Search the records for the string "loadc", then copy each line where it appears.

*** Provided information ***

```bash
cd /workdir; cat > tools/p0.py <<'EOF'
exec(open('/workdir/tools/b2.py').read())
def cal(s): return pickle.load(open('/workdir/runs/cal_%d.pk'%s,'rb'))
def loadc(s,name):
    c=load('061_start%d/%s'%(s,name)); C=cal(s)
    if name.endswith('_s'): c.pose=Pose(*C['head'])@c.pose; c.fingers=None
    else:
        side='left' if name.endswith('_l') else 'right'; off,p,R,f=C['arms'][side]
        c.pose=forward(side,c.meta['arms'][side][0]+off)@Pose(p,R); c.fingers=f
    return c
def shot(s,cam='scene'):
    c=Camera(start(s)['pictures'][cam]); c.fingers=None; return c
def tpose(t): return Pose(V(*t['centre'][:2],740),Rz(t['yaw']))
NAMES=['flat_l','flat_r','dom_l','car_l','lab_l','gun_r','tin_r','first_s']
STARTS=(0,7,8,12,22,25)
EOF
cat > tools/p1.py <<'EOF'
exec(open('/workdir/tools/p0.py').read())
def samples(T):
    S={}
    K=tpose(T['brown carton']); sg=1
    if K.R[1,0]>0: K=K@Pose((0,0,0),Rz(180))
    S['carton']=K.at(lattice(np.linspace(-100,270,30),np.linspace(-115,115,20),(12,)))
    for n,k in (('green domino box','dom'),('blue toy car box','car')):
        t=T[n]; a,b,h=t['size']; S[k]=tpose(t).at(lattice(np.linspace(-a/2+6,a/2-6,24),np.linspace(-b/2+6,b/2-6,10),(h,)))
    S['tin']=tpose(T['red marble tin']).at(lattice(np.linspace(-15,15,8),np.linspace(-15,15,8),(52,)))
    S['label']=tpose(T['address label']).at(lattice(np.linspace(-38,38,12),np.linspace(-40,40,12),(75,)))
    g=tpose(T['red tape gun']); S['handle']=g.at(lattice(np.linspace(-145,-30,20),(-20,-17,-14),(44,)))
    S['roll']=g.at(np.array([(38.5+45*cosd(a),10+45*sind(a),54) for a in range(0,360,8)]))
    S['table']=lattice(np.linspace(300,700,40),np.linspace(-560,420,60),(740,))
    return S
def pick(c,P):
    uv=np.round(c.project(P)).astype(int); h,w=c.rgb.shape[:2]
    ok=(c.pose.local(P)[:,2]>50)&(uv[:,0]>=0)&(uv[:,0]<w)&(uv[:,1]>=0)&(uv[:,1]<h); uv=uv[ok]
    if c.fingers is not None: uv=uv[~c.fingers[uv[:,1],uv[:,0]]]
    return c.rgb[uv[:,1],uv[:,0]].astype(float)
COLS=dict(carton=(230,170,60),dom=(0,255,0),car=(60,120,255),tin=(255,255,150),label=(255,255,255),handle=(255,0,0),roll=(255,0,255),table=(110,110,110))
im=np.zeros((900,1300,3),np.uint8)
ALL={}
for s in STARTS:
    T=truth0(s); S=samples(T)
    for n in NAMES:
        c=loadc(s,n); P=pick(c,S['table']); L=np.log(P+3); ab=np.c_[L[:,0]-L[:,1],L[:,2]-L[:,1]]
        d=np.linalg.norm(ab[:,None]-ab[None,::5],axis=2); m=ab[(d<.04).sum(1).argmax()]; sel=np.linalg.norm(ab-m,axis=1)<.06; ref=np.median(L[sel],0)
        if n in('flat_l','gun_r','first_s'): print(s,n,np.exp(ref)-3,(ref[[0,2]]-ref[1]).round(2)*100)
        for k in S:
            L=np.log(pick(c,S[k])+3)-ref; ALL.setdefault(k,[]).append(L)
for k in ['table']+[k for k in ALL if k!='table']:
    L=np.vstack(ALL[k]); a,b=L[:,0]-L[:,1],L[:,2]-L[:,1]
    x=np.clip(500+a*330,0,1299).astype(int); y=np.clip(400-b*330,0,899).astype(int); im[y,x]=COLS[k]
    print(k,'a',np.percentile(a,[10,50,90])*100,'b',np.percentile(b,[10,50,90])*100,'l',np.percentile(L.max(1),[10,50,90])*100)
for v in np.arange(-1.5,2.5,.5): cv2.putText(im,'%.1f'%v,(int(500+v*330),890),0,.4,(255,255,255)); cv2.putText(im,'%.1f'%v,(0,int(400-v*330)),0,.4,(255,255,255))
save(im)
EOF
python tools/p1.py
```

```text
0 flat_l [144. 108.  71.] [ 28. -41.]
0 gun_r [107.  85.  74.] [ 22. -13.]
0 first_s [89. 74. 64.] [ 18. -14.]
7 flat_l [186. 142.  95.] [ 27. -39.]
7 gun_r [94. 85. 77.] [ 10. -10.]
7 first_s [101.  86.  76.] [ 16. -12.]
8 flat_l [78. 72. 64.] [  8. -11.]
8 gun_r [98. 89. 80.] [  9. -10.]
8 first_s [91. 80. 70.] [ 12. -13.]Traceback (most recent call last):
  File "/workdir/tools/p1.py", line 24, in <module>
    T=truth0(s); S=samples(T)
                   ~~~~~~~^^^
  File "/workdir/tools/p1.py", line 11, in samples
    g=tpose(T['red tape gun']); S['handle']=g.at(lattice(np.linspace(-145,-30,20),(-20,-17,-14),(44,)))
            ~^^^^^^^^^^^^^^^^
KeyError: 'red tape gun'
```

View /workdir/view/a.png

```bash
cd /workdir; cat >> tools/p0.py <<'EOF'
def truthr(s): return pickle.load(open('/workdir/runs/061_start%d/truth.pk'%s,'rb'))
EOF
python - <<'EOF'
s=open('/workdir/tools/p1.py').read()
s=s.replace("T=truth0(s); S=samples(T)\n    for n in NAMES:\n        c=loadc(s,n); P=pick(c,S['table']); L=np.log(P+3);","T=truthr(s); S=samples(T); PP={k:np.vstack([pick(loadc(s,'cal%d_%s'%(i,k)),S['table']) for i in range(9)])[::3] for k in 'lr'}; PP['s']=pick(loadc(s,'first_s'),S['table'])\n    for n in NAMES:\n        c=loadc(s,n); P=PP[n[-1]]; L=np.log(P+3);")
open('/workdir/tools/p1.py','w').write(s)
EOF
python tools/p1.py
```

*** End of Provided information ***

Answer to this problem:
def loadc(s,name):
        c=loadc(s,n); P=pick(c,S['table']); L=np.log(P+3); ab=np.c_[L[:,0]-L[:,1],L[:,2]-L[:,1]]
s=s.replace("T=truth0(s); S=samples(T)\n    for n in NAMES:\n        c=loadc(s,n); P=pick(c,S['table']); L=np.log(P+3);","T=truthr(s); S=samples(T); PP={k:np.vstack([pick(loadc(s,'cal%d_%s'%(i,k)),S['table']) for i in range(9)])[::3] for k in 'lr'}; PP['s']=pick(loadc(s,'first_s'),S['table'])\n    for n in NAMES:\n        c=loadc(s,n); P=PP[n[-1]]; L=np.log(P+3);")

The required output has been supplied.